Léa Moukanas a alors 16 ans, elle préside l'association Aïda depuis un peu plus d'un an et voit enfin la concrétisation des efforts des derniers mois. Elle garde un souvenir très précis de cette journée, de cette euphorie qui emporte tout le monde, qui rend heureux des bénévoles et ces jeunes hospitalisés. Elle n'a rien oublié du regard de Justine qui l'a traînée dans sa chambre pour quelques morceaux de piano et qui lui a simplement dit : « Merci. C'était cool. Je me suis sentie jeune à nouveau, et pas malade. »
Aujourd'hui, l'association intervient dans 50 hôpitaux de 15 villes de France, compte 20 salariés et forme chaque année 2500 bénévoles. Moyenne d'âge : 17 ans ! Léa en a 22 désormais, a grandi au rythme de « Aïda », a passé des années à construire cette aventure à l'âge « où vous devez vous construire. Résultat, suis en avance sur des sujets. Et en retard sur d'autres » dit-elle dans un immense éclat de rire.
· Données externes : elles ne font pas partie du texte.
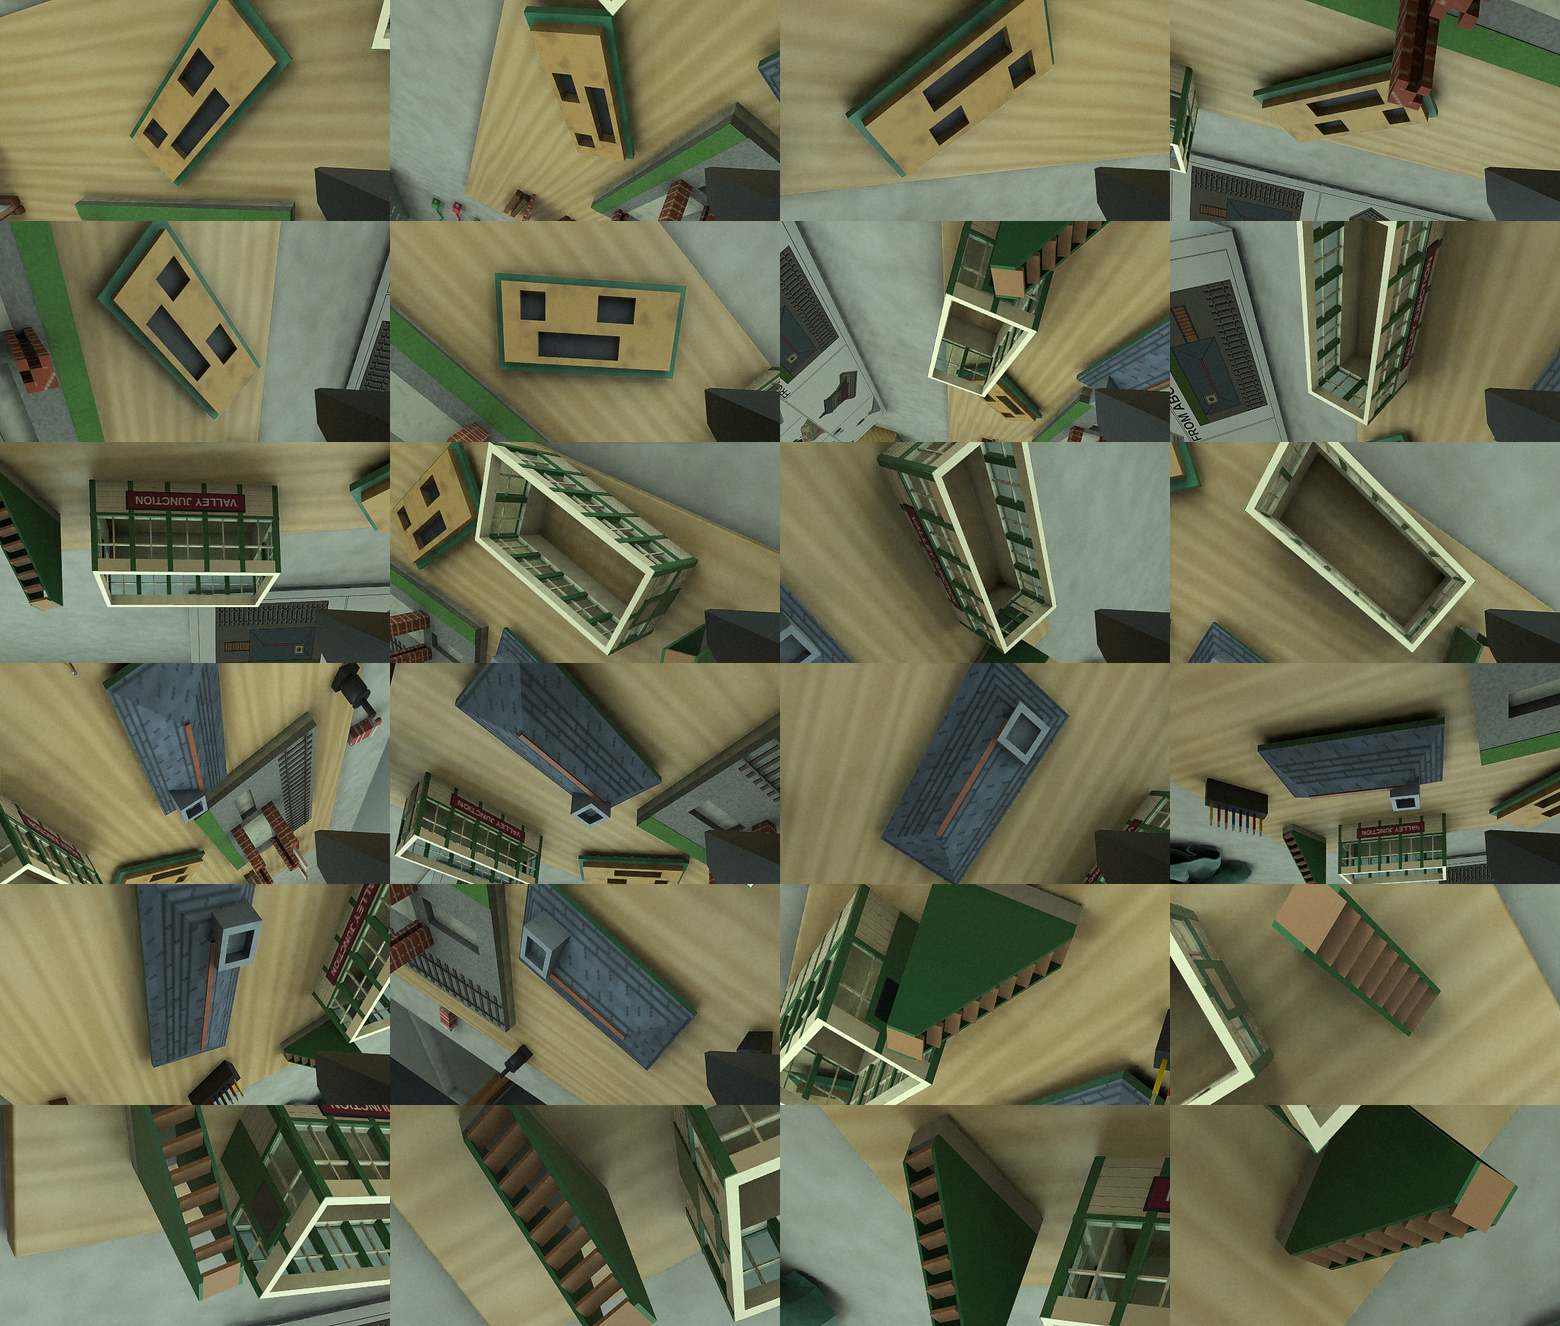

Avec une énergie impressionnante, elle raconte cette histoire sans jamais céder à une quelconque forme de pathos, sans jamais chercher à nous émouvoir, préférant mettre en avant l'action de l'association et les projets qu'il reste à réaliser. Pourtant, en parcourant son livre Je veux être utile. L'engagement n'a pas d'âge (édition Robert Laffont, 2022) où elle revient en détail sur son parcours, difficile de retenir cette satanée larme qui perle au coin de l'œil.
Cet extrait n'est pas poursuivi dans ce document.